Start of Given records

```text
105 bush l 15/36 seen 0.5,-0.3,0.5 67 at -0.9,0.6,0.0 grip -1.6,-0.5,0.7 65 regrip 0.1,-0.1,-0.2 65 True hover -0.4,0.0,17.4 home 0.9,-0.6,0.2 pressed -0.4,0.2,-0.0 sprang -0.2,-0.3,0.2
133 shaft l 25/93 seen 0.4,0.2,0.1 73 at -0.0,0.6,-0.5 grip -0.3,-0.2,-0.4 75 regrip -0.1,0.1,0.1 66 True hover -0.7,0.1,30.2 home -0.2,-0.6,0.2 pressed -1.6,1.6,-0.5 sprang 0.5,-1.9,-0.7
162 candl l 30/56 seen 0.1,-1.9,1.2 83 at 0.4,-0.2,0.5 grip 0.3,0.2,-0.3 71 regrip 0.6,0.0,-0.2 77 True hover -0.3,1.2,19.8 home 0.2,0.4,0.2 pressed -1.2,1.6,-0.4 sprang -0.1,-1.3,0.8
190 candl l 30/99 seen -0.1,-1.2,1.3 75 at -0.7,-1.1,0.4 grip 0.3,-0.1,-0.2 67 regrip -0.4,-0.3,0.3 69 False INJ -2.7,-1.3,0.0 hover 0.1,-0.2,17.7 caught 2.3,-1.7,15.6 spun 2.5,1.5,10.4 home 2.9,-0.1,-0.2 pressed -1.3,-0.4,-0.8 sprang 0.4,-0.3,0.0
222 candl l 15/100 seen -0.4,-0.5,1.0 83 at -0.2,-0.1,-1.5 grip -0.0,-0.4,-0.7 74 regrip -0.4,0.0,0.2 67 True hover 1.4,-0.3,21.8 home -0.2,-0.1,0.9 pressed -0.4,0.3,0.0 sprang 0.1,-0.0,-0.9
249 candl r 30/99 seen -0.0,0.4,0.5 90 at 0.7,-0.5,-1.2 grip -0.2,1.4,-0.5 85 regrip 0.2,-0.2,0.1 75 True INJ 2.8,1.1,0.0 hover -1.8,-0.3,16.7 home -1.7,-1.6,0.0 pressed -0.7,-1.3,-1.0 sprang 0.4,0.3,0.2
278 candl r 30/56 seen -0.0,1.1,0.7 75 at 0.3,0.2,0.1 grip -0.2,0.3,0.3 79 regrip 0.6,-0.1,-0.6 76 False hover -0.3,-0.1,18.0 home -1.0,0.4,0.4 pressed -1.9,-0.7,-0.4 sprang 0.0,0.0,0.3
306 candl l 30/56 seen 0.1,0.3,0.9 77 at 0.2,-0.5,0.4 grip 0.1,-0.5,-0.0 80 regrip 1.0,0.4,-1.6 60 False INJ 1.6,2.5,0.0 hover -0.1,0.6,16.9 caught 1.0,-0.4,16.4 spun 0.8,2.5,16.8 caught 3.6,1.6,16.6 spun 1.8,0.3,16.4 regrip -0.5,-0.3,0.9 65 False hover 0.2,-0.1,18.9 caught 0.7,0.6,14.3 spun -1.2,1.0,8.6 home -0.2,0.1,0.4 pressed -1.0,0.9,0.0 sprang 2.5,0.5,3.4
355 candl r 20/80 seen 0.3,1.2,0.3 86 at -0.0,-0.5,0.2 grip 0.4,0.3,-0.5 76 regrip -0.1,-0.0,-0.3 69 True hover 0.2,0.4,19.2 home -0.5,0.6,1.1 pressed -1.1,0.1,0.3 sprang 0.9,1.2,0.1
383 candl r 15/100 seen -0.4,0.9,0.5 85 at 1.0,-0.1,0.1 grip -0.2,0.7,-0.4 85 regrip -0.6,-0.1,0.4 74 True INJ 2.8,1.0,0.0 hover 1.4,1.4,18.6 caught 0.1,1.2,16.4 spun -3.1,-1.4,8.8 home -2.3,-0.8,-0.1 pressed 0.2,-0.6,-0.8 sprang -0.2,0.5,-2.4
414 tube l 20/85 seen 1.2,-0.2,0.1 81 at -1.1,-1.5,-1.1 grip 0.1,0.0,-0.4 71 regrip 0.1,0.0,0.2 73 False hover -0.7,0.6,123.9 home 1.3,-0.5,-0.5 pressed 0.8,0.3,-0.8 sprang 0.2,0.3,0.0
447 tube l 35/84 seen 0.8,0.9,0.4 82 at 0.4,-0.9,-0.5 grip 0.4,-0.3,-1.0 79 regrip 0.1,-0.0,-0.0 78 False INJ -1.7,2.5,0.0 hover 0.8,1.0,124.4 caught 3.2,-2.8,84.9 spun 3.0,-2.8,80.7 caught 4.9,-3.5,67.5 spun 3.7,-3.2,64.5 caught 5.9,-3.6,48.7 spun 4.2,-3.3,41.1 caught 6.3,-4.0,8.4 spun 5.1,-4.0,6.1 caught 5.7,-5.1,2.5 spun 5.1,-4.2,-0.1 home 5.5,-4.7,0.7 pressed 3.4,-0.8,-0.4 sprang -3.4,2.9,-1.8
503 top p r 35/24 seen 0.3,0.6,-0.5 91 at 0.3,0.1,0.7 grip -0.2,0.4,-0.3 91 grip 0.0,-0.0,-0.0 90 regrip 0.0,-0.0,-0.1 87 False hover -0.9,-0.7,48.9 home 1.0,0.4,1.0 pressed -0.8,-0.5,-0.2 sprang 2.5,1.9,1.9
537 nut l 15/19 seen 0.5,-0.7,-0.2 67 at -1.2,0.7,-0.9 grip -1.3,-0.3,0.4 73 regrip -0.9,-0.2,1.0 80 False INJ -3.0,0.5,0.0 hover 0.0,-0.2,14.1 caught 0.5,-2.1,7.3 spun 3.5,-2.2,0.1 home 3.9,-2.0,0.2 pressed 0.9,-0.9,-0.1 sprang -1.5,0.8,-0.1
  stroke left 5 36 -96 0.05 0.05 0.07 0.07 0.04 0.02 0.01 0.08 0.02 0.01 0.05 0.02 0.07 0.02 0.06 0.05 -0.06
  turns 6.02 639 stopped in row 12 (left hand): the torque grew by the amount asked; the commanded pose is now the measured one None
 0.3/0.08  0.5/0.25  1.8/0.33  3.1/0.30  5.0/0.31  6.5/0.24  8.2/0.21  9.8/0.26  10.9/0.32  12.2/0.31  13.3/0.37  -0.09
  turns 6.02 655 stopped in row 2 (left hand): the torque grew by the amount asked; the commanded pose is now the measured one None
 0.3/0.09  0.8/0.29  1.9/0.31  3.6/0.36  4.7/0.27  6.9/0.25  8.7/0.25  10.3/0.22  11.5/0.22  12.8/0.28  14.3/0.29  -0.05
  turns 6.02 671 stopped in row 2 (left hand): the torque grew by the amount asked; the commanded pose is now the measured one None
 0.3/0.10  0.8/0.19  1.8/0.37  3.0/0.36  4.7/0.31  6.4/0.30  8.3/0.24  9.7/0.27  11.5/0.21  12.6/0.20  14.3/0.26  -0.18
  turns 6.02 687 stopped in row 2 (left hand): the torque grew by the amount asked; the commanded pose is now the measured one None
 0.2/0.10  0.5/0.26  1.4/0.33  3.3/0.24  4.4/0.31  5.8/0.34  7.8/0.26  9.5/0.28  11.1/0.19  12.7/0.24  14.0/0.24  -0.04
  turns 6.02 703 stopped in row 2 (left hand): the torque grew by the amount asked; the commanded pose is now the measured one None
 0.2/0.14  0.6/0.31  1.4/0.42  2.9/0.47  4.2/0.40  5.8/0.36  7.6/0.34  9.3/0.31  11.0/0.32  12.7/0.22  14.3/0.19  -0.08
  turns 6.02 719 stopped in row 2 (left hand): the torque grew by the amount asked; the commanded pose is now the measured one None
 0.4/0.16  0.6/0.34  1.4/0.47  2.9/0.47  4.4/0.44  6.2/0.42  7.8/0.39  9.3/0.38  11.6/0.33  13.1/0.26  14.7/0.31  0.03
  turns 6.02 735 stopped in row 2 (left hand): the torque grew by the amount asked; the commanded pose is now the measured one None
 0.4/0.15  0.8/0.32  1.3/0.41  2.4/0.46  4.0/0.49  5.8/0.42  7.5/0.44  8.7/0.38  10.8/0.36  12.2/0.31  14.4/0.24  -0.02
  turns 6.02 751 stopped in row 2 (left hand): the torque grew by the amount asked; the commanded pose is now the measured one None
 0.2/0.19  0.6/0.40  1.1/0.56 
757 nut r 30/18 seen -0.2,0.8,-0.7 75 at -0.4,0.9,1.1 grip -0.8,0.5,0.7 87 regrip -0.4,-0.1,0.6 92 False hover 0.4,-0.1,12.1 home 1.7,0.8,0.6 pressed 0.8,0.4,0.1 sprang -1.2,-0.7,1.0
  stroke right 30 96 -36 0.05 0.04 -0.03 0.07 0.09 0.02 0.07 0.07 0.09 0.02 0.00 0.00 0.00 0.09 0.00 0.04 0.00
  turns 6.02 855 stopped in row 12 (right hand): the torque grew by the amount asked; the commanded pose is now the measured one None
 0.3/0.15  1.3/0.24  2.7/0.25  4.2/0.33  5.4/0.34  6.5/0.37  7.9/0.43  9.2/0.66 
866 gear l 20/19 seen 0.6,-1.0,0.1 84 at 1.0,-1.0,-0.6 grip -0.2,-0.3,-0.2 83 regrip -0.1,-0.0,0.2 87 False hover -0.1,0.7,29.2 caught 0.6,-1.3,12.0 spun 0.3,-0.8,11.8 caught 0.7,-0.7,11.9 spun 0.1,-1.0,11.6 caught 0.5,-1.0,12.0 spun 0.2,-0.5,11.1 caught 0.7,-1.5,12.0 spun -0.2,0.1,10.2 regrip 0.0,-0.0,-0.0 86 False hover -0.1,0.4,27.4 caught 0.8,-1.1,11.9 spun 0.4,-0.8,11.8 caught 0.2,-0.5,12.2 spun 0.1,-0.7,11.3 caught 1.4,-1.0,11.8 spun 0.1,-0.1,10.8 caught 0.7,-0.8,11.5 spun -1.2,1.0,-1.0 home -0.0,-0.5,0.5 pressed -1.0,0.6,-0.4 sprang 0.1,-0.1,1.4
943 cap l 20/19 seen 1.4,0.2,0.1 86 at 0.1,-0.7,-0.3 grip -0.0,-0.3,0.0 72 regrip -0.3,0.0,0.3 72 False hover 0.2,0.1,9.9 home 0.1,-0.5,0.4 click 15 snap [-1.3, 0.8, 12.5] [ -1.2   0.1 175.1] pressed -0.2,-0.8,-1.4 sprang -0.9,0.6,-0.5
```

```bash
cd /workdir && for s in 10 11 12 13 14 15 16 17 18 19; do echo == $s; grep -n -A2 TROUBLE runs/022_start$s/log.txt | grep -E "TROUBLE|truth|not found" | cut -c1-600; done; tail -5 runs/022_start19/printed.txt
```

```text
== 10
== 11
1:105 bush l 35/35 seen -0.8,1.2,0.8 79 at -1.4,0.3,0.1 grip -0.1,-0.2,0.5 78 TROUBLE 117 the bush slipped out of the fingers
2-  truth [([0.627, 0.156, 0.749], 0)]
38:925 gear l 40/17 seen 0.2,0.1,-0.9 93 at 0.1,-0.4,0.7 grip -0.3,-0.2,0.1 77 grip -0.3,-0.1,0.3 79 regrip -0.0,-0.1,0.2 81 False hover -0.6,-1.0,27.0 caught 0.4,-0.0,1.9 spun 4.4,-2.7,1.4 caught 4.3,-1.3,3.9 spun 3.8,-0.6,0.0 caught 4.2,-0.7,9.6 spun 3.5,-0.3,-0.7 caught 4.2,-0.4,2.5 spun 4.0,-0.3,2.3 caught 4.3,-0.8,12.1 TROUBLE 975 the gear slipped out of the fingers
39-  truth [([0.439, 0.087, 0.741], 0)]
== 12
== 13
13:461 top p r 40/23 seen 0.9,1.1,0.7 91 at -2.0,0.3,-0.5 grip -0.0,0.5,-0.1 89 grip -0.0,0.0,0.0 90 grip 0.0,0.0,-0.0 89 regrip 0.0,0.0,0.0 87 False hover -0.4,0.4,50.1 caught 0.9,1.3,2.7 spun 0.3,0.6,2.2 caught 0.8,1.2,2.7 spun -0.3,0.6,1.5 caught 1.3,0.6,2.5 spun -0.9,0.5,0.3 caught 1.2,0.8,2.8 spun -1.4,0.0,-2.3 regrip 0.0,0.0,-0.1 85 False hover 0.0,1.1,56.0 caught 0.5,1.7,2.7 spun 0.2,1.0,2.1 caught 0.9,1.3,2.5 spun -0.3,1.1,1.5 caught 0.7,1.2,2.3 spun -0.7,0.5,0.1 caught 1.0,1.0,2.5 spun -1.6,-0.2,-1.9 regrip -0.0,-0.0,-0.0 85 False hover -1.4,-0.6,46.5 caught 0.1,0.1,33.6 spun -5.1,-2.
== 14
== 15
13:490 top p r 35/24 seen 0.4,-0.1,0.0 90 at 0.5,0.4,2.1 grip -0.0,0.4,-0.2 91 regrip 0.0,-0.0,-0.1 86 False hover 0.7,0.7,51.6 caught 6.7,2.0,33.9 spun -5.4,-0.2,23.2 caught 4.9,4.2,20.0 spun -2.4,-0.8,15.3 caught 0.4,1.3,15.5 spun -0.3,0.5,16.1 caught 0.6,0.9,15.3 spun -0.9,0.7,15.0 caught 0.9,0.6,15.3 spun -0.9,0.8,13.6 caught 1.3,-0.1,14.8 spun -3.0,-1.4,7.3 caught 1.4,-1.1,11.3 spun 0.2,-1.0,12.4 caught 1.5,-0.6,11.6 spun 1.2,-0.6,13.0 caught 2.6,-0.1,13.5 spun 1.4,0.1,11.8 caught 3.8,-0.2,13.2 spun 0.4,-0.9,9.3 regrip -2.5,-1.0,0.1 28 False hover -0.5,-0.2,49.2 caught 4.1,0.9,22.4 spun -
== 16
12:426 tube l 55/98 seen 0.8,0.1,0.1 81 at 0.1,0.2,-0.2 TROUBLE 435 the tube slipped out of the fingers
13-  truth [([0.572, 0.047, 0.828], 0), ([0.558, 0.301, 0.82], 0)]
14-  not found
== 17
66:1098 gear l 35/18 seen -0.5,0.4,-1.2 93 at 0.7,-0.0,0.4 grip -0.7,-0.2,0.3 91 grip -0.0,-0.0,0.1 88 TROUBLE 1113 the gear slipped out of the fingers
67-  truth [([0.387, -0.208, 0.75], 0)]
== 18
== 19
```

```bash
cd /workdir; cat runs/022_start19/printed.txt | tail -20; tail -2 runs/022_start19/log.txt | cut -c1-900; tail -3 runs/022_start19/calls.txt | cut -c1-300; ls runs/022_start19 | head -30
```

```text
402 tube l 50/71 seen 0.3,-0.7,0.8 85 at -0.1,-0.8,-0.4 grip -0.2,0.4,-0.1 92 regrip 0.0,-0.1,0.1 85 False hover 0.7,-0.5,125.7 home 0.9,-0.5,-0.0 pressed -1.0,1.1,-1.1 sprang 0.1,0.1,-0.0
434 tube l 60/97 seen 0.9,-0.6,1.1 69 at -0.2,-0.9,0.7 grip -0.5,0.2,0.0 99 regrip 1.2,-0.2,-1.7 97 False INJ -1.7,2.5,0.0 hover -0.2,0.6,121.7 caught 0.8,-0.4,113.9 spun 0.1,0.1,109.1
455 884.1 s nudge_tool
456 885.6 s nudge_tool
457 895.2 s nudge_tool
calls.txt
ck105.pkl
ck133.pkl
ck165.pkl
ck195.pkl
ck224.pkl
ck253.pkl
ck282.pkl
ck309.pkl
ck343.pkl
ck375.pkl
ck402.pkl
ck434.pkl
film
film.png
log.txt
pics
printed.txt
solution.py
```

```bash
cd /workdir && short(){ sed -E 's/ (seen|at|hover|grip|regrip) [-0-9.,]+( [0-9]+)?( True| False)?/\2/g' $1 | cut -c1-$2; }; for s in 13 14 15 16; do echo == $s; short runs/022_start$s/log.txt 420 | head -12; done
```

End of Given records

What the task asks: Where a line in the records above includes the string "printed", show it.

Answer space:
cd /workdir && for s in 10 11 12 13 14 15 16 17 18 19; do echo == $s; grep -n -A2 TROUBLE runs/022_start$s/log.txt | grep -E "TROUBLE|truth|not found" | cut -c1-600; done; tail -5 runs/022_start19/printed.txt
cd /workdir; cat runs/022_start19/printed.txt | tail -20; tail -2 runs/022_start19/log.txt | cut -c1-900; tail -3 runs/022_start19/calls.txt | cut -c1-300; ls runs/022_start19 | head -30
printed.txt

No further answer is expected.